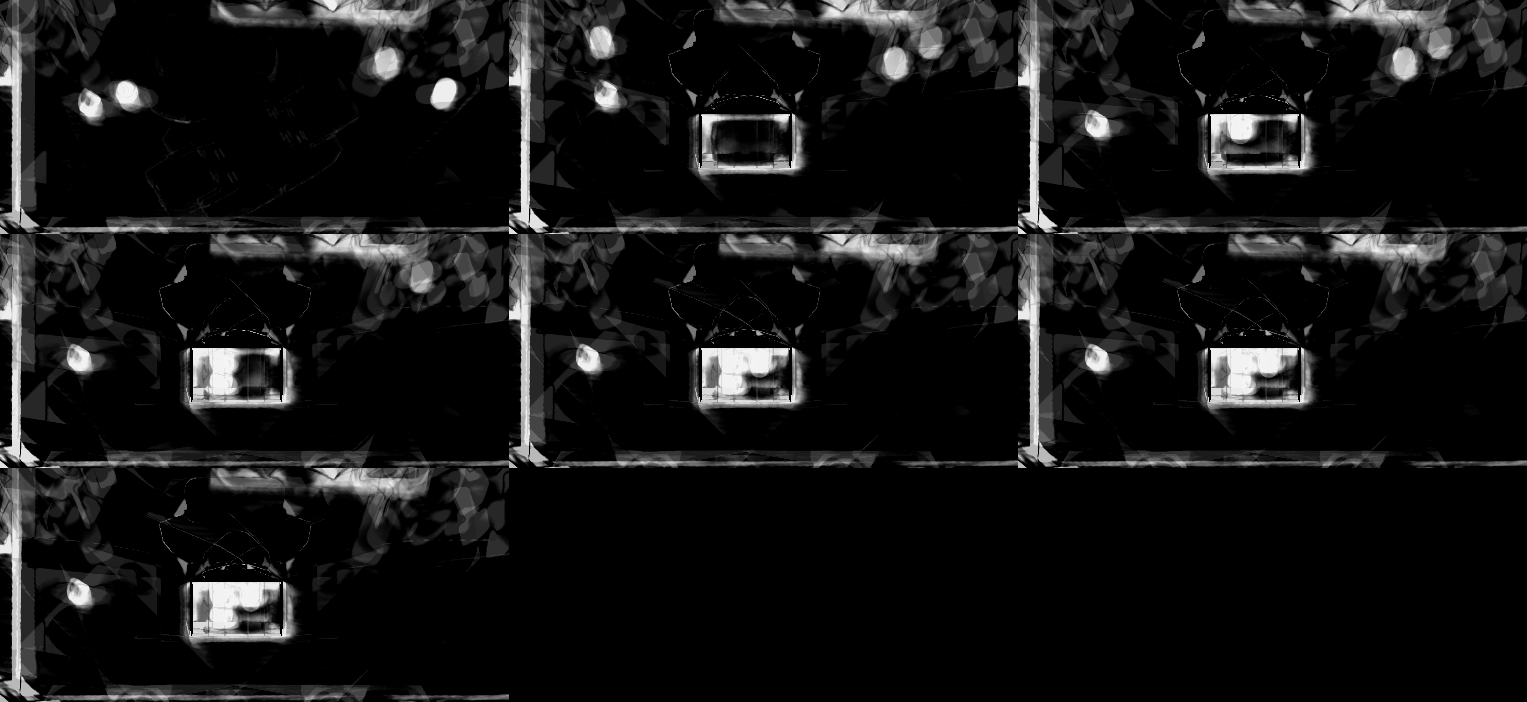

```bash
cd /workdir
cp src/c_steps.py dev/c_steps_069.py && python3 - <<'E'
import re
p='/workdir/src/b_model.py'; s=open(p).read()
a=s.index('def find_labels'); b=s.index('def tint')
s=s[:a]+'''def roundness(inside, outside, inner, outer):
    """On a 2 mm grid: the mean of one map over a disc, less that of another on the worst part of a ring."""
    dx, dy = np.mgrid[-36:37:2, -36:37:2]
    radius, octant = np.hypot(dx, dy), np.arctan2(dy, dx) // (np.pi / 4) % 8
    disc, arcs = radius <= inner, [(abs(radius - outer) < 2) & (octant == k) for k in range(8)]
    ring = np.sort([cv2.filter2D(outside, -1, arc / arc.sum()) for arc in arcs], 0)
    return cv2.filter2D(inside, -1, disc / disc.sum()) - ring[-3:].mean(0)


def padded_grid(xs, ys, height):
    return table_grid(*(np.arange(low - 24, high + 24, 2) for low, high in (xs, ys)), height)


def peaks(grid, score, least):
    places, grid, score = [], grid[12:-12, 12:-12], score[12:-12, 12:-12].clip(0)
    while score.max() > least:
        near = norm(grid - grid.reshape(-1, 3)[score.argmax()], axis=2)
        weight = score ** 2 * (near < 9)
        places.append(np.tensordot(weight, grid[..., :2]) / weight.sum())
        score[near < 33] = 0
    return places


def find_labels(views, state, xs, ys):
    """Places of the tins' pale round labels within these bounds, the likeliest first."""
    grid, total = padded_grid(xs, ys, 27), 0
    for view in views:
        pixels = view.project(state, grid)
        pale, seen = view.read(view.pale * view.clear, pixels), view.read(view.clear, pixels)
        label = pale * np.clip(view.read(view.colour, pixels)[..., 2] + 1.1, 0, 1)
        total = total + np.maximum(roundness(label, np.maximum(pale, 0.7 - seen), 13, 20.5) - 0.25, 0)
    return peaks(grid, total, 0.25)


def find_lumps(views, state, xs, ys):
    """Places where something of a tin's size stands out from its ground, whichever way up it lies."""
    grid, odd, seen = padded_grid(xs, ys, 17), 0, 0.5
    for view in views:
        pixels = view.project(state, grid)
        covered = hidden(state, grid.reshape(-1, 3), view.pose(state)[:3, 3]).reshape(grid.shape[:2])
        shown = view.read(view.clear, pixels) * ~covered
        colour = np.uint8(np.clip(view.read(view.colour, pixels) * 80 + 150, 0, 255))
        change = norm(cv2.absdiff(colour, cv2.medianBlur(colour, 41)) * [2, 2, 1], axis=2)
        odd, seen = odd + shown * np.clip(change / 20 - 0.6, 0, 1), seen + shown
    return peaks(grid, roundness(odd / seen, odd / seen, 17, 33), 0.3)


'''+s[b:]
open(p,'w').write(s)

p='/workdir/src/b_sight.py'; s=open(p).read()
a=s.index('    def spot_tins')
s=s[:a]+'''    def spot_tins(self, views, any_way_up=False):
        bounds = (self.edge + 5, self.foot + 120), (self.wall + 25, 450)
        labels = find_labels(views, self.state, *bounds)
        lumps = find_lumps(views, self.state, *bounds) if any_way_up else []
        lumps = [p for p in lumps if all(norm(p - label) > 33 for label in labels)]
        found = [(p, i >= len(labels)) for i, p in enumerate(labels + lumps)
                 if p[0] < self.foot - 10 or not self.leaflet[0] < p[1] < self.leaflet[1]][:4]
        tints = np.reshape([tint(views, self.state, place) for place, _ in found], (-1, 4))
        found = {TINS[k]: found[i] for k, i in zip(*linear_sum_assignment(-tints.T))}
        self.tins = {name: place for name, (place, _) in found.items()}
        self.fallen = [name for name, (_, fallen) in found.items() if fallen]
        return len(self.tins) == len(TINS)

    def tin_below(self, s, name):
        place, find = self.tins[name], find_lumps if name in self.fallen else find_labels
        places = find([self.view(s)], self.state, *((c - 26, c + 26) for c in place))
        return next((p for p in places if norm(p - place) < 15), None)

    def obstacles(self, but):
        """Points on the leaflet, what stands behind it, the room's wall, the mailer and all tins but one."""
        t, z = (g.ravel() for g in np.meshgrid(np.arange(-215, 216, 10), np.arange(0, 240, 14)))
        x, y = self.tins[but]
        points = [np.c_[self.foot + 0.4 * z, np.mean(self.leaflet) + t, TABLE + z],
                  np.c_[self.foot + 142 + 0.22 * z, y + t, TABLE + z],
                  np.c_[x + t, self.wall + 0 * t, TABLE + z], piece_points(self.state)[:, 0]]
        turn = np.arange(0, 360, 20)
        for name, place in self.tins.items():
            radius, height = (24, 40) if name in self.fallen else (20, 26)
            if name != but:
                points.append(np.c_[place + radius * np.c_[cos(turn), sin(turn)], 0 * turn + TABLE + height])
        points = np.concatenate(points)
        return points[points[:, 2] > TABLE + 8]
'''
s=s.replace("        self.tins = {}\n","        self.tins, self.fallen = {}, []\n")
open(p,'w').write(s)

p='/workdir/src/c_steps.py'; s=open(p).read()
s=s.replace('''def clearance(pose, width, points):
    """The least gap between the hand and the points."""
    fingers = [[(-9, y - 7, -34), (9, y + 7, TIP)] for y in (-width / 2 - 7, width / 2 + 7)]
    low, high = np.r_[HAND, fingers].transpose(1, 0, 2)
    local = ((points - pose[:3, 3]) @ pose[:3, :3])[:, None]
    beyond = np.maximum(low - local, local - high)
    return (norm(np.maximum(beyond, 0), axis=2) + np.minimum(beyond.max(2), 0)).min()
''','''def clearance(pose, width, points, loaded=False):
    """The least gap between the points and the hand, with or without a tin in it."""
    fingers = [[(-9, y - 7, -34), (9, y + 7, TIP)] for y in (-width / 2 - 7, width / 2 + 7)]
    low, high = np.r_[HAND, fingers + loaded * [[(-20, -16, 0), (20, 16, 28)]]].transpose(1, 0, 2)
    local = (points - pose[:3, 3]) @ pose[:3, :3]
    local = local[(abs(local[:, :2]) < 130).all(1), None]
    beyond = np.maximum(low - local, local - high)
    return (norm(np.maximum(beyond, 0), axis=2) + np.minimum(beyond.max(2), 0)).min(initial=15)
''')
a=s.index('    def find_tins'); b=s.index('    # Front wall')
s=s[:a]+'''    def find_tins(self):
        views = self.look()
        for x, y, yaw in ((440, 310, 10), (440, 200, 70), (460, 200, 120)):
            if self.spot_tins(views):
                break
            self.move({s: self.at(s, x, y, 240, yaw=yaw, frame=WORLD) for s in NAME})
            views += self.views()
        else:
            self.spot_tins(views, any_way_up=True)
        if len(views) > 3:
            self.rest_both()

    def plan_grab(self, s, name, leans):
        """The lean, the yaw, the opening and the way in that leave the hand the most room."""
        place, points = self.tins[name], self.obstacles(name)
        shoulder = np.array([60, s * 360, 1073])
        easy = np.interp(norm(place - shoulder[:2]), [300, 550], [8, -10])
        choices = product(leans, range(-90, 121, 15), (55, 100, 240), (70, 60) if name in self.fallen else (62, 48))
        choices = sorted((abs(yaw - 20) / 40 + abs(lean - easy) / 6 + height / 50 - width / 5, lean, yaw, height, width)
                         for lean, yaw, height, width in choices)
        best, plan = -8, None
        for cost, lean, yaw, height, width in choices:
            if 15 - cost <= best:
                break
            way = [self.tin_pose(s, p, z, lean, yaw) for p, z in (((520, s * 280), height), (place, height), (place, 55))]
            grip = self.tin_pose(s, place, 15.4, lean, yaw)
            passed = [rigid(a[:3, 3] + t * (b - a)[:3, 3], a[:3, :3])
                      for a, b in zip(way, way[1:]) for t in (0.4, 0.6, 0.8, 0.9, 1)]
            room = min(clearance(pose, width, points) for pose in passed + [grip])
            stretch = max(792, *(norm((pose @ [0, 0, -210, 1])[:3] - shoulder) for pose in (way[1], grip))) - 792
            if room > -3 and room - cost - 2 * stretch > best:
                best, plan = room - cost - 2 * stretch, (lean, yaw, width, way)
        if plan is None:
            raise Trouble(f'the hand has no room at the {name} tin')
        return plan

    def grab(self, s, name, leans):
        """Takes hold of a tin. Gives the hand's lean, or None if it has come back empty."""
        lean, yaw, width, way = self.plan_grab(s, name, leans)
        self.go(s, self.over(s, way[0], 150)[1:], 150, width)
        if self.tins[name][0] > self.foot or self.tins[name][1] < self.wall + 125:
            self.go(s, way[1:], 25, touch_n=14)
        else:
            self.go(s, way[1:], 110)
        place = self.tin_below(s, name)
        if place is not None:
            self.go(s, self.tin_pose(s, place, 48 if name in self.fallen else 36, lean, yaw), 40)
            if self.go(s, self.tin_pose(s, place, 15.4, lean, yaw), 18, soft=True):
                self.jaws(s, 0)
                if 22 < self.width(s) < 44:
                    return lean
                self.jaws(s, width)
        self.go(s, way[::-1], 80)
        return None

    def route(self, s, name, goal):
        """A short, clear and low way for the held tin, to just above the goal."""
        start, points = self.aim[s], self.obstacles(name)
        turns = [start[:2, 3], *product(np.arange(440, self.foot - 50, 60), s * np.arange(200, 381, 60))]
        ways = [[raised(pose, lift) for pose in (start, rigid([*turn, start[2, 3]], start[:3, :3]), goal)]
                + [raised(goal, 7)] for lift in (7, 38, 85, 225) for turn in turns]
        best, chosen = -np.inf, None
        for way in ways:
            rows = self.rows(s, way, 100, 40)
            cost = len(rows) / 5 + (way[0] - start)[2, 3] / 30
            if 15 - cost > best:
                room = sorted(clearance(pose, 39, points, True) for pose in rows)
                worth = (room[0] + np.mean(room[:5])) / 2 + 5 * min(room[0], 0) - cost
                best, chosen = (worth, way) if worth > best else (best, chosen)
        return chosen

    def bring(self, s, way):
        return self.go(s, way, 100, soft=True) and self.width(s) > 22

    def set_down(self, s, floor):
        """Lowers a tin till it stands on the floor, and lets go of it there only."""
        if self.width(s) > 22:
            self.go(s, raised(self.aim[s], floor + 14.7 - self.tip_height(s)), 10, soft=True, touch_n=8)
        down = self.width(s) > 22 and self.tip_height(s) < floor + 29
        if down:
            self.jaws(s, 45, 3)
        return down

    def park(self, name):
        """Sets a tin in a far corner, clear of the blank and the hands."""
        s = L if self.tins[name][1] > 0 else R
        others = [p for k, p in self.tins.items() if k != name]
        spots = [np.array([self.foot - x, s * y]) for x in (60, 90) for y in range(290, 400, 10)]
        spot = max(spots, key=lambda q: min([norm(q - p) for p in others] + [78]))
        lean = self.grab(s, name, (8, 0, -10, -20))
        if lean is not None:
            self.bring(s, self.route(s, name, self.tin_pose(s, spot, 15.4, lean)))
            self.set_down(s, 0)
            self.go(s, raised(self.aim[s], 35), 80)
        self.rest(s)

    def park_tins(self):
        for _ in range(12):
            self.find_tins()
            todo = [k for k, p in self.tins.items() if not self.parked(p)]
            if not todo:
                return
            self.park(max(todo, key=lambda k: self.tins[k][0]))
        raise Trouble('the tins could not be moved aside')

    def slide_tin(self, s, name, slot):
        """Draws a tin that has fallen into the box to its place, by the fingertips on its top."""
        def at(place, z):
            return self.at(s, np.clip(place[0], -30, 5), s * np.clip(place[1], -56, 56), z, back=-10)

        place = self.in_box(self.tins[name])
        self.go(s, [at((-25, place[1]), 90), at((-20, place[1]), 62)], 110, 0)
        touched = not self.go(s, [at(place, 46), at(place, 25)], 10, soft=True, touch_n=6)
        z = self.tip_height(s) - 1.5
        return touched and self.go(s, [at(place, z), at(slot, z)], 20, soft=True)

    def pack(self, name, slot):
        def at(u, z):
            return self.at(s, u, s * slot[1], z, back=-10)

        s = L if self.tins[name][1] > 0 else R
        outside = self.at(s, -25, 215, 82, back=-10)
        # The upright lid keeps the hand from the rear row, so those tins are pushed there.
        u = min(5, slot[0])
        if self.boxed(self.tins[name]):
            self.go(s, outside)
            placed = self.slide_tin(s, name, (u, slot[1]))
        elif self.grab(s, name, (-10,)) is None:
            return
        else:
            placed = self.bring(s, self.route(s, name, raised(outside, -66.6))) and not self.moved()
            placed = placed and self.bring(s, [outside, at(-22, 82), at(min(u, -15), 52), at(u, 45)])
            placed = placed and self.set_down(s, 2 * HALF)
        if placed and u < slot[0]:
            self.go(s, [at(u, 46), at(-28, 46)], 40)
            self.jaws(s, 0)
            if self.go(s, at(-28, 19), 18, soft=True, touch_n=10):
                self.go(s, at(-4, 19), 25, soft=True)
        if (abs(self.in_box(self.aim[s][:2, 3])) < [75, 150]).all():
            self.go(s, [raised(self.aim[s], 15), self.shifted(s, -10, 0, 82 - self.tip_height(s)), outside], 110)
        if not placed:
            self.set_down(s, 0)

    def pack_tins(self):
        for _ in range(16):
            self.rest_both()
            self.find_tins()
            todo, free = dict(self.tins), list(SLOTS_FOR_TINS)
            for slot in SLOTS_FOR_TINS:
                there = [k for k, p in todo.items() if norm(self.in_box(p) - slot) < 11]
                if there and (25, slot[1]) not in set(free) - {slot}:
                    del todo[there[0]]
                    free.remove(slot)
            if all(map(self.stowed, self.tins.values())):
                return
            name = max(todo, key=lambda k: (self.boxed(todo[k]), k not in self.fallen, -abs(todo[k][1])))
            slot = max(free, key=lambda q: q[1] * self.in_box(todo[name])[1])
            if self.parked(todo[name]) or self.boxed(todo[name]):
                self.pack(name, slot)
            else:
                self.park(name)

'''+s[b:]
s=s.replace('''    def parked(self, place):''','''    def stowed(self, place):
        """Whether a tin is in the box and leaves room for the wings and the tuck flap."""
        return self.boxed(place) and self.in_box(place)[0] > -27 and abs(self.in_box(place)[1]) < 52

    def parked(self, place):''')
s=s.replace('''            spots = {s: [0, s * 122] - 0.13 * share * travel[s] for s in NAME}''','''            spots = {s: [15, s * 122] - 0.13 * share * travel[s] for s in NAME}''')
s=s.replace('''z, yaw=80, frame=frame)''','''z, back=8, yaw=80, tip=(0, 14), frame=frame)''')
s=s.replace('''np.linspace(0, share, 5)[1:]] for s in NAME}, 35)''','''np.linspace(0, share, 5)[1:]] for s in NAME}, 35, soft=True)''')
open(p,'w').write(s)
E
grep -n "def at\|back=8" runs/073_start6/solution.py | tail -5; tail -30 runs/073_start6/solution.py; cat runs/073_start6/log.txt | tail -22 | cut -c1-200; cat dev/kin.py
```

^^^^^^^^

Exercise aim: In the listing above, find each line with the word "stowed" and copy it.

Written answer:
            if all(map(self.stowed, self.tins.values())):
s=s.replace('''    def parked(self, place):''','''    def stowed(self, place):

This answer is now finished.